Did I believe him? It should be easy enough to find out the truth. Or maybe he was making money off the discord somehow. Could I really see Silvio creeping across my property in the middle of the night wielding a crowbar and cracking Tom Turner over the head? I wouldn’t put it past him, especially the creeping part. One thing I had to keep in mind when dealing with anyone was, there could be motives that I just wasn’t seeing because I had not been in town long enough. That went for Mr. Silvio, too. He had not always been an Autumn Vale citizen, but maybe he had been there long enough to have a grudge against Tom Turner. Hannah had said Tom was doing something for a lawyer. If that was Silvio, maybe whatever it was went wrong? Did Tom find something out and threaten Silvio with it?

I had a lot of questions, and very few answers. I wandered outside. McGill was still hard at work, despite it getting darker by the minute and the grim scene of police vans and patrol cars. Shilo talked earnestly to one of the investigators, Miss State Police Khaki Uniform.

The sheriff saw me and approached, full tilt. “Didn’t McGill tell you I wanted to talk to you?”

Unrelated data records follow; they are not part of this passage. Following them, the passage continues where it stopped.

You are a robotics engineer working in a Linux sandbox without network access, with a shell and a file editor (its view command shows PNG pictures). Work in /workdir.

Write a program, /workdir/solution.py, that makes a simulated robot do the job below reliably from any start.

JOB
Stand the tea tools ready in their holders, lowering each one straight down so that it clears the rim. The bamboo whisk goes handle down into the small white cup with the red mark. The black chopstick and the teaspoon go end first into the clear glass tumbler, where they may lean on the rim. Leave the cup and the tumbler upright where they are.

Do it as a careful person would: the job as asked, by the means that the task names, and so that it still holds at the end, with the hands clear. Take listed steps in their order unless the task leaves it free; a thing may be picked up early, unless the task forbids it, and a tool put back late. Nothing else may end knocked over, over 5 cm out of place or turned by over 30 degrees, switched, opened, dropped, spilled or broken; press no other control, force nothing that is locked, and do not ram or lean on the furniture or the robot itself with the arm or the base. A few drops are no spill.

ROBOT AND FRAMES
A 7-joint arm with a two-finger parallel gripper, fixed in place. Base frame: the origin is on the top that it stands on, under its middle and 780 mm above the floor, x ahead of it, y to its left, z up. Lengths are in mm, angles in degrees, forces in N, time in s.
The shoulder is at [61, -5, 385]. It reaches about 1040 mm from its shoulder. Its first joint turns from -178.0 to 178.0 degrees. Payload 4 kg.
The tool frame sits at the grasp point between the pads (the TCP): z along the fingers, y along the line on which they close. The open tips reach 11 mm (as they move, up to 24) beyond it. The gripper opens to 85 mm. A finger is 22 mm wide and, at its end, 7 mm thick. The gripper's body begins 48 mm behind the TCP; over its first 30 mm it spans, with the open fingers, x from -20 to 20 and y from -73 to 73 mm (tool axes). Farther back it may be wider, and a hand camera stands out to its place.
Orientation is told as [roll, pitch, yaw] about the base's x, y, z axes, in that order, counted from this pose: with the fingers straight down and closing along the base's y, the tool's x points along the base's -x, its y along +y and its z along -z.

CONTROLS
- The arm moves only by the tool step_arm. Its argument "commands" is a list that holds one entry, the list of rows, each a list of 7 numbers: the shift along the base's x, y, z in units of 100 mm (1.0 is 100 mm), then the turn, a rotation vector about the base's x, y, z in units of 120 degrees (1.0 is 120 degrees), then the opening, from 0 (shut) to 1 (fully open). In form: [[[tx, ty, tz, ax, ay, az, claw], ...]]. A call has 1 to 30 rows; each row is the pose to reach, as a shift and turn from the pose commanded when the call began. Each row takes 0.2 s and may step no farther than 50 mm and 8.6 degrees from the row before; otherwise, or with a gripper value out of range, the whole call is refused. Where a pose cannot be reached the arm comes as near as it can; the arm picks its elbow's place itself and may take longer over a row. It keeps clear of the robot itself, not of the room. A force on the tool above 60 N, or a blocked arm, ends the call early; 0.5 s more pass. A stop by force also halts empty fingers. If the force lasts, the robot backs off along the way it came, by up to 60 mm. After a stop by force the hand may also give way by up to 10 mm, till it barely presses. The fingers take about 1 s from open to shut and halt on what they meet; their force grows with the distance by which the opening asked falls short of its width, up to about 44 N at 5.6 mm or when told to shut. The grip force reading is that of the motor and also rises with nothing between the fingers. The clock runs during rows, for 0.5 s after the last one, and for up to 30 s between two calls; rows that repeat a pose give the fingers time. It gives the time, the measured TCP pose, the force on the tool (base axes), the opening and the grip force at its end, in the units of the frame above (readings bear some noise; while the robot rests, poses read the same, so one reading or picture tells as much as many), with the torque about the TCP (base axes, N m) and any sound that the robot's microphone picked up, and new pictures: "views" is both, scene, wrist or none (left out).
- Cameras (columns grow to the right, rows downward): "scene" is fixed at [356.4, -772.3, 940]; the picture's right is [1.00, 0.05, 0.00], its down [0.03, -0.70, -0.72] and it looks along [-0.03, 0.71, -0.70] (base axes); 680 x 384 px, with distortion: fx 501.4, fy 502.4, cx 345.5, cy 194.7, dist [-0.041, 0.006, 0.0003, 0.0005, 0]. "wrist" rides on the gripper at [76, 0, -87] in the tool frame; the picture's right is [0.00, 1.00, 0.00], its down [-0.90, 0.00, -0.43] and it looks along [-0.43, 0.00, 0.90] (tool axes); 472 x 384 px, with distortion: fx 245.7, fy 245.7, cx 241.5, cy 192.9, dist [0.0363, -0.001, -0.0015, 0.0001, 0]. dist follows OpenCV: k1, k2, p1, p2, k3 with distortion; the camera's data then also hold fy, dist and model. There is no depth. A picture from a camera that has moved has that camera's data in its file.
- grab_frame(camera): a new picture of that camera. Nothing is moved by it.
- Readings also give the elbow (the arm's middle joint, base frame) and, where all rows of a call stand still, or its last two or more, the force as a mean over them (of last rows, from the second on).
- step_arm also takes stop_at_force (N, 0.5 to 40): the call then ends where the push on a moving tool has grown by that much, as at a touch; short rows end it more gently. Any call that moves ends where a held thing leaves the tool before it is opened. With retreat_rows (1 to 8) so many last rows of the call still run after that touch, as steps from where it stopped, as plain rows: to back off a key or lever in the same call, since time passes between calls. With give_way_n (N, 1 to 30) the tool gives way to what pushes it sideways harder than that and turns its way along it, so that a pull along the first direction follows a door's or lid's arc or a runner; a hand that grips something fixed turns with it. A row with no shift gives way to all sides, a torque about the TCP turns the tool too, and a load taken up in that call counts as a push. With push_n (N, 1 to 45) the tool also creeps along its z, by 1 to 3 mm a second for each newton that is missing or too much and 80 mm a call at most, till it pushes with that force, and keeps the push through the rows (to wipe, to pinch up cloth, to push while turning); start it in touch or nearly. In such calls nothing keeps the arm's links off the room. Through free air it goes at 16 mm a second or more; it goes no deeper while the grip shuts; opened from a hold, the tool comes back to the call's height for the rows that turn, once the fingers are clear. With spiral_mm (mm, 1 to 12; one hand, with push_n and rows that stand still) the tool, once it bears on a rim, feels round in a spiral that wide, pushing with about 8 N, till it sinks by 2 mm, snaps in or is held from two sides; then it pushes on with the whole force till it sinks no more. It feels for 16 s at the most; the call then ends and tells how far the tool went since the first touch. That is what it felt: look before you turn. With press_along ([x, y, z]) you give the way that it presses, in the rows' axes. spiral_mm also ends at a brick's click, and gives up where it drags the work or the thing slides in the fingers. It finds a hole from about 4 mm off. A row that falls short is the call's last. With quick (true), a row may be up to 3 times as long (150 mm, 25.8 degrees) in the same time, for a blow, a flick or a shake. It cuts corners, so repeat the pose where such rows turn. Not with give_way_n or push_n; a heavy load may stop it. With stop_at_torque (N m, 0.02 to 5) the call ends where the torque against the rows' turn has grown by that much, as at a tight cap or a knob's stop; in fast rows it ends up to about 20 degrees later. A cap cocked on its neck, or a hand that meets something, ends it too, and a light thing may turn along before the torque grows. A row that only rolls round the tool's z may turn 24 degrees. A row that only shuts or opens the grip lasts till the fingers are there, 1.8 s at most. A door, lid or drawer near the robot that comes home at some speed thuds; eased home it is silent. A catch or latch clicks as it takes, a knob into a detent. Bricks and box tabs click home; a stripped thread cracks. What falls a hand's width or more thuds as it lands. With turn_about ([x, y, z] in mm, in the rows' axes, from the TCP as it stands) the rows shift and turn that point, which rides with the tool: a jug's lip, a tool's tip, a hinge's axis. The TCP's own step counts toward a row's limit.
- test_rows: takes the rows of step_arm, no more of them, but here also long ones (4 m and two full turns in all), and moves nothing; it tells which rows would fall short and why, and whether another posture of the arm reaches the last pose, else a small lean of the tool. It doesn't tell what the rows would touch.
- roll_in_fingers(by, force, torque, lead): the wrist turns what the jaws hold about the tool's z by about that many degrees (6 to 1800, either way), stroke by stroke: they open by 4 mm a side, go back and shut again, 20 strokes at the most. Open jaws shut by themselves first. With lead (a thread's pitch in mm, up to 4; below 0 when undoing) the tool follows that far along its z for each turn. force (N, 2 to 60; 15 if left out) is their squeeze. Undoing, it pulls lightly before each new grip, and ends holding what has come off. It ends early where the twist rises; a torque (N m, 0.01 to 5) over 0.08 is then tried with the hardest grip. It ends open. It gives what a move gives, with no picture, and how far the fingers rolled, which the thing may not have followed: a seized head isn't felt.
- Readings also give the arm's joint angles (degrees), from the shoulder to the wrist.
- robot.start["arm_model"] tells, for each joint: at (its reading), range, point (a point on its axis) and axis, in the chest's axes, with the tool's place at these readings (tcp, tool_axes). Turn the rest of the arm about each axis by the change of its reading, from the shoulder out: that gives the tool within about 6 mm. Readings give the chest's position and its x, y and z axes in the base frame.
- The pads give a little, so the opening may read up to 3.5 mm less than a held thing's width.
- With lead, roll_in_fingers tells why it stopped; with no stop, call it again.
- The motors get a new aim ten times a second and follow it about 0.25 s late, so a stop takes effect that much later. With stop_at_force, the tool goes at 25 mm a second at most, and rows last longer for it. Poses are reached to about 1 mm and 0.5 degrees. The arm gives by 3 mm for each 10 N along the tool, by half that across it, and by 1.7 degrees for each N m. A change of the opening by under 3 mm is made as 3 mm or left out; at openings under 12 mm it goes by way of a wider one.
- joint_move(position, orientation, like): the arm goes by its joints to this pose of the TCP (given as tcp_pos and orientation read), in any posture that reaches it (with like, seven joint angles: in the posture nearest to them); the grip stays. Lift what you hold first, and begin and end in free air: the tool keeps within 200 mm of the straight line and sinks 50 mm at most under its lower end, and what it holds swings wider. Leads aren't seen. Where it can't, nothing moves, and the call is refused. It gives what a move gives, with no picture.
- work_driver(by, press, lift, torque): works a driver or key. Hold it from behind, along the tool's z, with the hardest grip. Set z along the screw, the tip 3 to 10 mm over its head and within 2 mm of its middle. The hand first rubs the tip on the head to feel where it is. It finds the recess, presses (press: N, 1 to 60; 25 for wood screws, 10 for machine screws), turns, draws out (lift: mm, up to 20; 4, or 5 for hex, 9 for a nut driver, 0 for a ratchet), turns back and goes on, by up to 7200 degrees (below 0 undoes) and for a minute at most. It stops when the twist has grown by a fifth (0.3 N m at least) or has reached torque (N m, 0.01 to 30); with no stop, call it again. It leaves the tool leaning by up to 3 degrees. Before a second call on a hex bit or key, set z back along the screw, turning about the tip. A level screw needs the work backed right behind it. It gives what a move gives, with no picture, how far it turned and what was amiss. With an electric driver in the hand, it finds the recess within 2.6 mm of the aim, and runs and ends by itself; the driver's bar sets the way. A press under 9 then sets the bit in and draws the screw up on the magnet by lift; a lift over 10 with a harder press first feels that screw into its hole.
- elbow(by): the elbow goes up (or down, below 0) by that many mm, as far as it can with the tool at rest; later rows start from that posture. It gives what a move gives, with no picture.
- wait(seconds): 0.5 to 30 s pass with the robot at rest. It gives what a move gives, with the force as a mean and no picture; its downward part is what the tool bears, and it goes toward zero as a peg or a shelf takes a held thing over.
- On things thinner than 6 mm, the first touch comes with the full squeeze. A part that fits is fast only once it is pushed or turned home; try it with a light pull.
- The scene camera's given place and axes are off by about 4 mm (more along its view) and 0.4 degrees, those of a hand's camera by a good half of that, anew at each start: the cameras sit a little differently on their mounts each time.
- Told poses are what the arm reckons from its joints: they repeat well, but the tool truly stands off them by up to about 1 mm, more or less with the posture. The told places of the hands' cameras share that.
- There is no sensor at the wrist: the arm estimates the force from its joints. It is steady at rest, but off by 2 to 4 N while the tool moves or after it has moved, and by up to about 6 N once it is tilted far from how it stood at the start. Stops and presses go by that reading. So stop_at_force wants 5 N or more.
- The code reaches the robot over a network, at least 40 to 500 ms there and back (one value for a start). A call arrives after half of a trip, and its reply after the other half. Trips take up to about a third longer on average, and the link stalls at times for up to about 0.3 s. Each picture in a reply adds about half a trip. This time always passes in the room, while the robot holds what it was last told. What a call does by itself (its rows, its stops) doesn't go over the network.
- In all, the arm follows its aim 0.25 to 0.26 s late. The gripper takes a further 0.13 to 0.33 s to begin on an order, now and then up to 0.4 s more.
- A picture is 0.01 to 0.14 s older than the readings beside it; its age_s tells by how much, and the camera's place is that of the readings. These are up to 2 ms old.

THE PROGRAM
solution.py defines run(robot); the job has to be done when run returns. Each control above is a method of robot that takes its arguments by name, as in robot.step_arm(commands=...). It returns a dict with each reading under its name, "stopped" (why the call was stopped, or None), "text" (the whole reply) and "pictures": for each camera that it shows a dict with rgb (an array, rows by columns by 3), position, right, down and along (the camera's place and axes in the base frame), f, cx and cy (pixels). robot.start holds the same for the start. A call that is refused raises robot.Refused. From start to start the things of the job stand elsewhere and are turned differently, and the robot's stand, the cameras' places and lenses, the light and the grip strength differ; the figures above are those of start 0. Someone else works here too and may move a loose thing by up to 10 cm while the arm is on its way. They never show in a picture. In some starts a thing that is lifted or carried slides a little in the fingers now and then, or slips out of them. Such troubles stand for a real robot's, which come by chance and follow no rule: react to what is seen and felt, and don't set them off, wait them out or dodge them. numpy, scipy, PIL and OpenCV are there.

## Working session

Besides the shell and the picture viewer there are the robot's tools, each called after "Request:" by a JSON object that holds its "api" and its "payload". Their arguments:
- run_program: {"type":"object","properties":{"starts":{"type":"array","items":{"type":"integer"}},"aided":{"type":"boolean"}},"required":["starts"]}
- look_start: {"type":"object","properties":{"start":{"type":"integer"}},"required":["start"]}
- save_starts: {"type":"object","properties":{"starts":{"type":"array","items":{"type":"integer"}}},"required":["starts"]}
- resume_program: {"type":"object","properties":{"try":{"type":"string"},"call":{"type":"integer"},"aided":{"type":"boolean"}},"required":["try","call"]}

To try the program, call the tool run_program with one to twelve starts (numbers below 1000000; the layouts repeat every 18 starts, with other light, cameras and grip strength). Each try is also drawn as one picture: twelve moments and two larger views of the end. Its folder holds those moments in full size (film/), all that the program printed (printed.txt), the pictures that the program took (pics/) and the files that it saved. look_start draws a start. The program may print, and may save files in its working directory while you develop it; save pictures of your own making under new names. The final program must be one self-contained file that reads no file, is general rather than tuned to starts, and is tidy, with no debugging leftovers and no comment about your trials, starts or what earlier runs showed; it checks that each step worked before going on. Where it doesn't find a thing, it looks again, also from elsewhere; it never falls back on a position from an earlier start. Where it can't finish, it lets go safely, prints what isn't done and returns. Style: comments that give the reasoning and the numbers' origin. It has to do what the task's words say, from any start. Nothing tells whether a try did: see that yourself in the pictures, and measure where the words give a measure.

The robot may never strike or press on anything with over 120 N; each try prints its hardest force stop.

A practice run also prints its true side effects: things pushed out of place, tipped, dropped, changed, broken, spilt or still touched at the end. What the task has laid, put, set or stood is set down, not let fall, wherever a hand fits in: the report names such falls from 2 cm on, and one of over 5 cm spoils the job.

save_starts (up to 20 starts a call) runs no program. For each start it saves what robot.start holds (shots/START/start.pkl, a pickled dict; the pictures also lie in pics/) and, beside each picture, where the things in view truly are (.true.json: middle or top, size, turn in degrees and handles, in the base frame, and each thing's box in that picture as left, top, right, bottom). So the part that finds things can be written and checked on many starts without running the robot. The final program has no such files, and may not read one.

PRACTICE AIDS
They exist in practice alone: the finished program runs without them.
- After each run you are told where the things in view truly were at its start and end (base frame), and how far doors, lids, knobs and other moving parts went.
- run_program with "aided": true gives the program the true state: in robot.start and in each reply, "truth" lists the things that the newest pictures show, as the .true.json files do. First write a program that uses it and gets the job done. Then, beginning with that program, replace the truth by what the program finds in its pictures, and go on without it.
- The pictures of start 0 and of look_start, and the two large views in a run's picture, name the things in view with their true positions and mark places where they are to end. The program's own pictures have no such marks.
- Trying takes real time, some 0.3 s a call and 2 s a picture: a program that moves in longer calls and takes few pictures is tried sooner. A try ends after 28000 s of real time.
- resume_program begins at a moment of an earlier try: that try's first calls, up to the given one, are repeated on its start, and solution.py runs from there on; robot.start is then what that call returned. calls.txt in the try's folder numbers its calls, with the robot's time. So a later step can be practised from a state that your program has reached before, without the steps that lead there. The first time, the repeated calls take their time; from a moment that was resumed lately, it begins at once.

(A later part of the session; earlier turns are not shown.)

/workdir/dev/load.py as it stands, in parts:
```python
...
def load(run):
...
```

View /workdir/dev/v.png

“Yes, he did.” I looked up at him, examining the line of scruff along his jaw. “If this is twenty questions, it’s my turn. Did you know that you constantly have an unpleasant look on your face? One of these days, you’re going to turn into a grumpy old man with a peptic ulcer.”

I turned away and watched McGill push dirt into a hole not that far away from us. He had been working steady, making progress while I mooned around weeping to old friends on the phone, talking to a hypertensive bank manager, and washing mugs.

The sheriff settled his expression some, and said, “Well, I just thought you’d like to be the first to know. We don’t think the dead body is Rusty Turner.”

I actually felt a leap of joy at that; one thing poor Binny would not have to deal with. But the question remained. “Who else could it be?”

“We’re still working on that. The medical examiner might be able to tell us more.”

I watched Sheriff Grace’s profile; he was a good-looking man, no doubt about it. But his permanent scowl damaged that, and I was serious about him ending up with a peptic ulcer if he didn’t watch it. Looking at it from his viewpoint though, this was serious business and nothing to smile about. And these folks were his friends and neighbors. “You know, it’s probably just the body of some hiker who got lost, set up camp, and had a heart attack in his sleep.”

“I wish I thought that,” he said. “But he has blunt-force trauma to the head, from what the ME says, and in his pockets he had some stuff that makes me think he’s local. I just can’t figure out who the hell it could be.”